For even he who does not resemble his parents is already in a certain sense a monstrosity; for in these cases Nature has in a way departed from the type. The first departure indeed is that the offspring should become female instead of male; this, however, is a natural necessity. (For the the class of animals divided into sexes must be preserved, and as it is possible for the male sometimes not to prevail over the female in the mixture of the two elements, either through youth or age or some other such cause, it is necessary that animals should produce female young.) (767b.)

 In this passage, Aristotle apparently claims that the generation of females in a natural necessity. Indeed, Gelber reads Aristotle as appealing the "motions" and "potentials" of the female generator that can be responsible for the resemblance of an offspring to its mother, or its maternal relatives. Gelber argues that "it is the possibility of the male motion not mastering that makes female births necessary" (186). 

Even if the generation of females is necessary on Aristotle's account, could one still argue that females result from a deficient process?
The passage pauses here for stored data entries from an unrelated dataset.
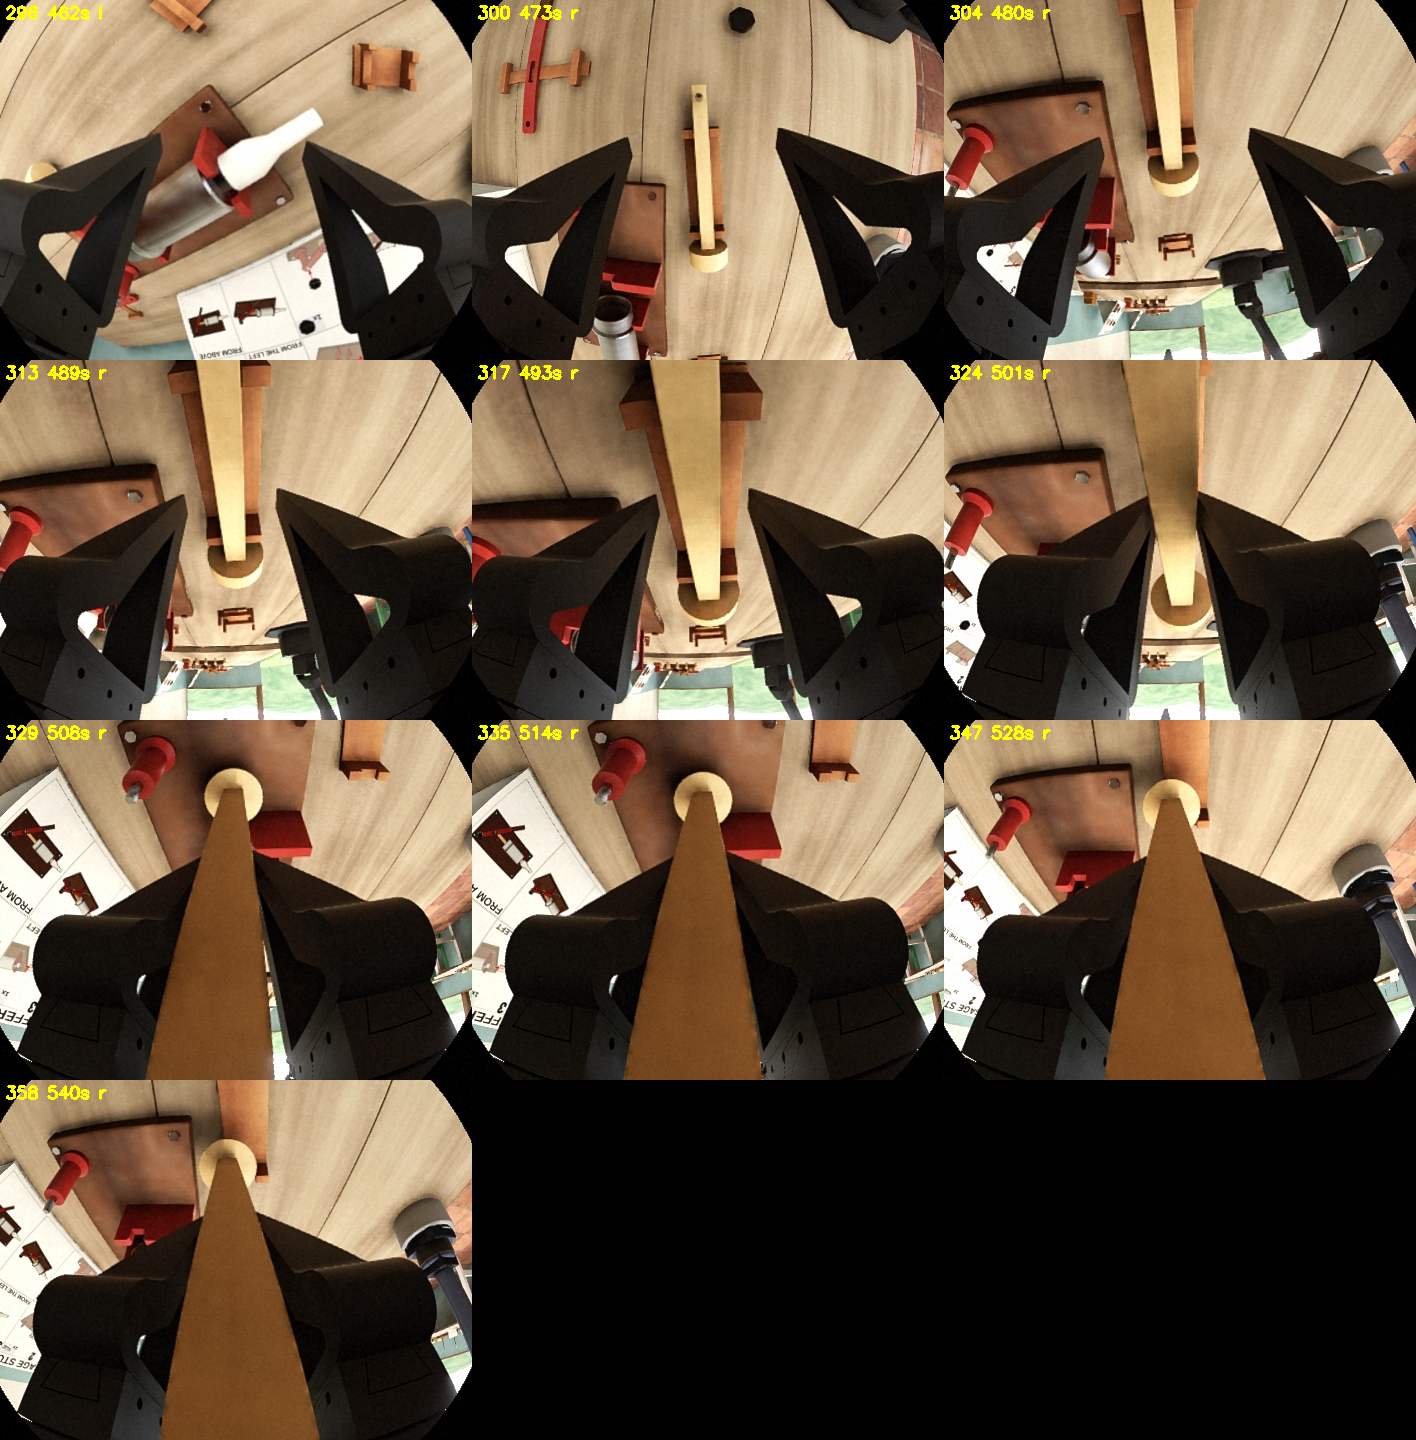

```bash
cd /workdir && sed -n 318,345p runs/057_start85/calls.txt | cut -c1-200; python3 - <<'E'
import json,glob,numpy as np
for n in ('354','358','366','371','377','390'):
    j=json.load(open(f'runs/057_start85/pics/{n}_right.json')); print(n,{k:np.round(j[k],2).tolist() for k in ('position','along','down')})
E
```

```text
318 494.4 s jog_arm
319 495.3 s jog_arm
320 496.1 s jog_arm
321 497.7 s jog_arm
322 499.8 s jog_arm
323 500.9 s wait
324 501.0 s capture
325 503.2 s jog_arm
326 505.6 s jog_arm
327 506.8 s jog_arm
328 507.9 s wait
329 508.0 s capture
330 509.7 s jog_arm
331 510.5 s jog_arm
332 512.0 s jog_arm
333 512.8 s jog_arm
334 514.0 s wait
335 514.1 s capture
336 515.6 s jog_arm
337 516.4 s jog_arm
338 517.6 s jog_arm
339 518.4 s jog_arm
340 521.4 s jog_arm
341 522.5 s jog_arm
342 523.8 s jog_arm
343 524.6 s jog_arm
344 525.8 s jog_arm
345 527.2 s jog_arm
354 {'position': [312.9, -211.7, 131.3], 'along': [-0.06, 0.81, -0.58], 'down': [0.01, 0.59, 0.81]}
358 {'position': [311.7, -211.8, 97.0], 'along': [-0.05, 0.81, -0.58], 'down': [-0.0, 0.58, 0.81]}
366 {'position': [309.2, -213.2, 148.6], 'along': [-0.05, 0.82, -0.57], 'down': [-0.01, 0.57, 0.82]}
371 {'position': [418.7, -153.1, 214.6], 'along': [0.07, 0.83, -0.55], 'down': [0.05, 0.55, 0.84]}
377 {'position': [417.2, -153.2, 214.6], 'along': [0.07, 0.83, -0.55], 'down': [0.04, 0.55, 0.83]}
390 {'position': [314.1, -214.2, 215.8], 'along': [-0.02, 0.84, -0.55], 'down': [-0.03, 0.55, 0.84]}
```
I have to admit I am not sure--I would need to think it over more.

Regardless, it does not seem to me that the evidence available to inquirers in the mid-300s BC would have forced them to adopt the view that females are the result of a failed generative process. One could perhaps have argued that there were male and female "motions" and that which prevailed depended on various auxiliary conditions. Gelber argues that Aristotle himself does not appear to have held this view--it is too egalitarian to reconcile with other aspects of his work--however, just because Aristotle did not in fact endorse this view does not rule out the possibility that someone else with his evidence might have endorsed it. To account for Aristotle's view itself, we probably need to appeal to the norms of the society in which he was steeped rather than evidence and reason alone. 

Recommended: Gelber, Jessica. "Females in Aristotle's Embryology." In Aristotle's Generation of Animals: A Critical Guide, edited by Andrea Falcon and David Lefebvre, 171-187. Cambridge University Press, 2018.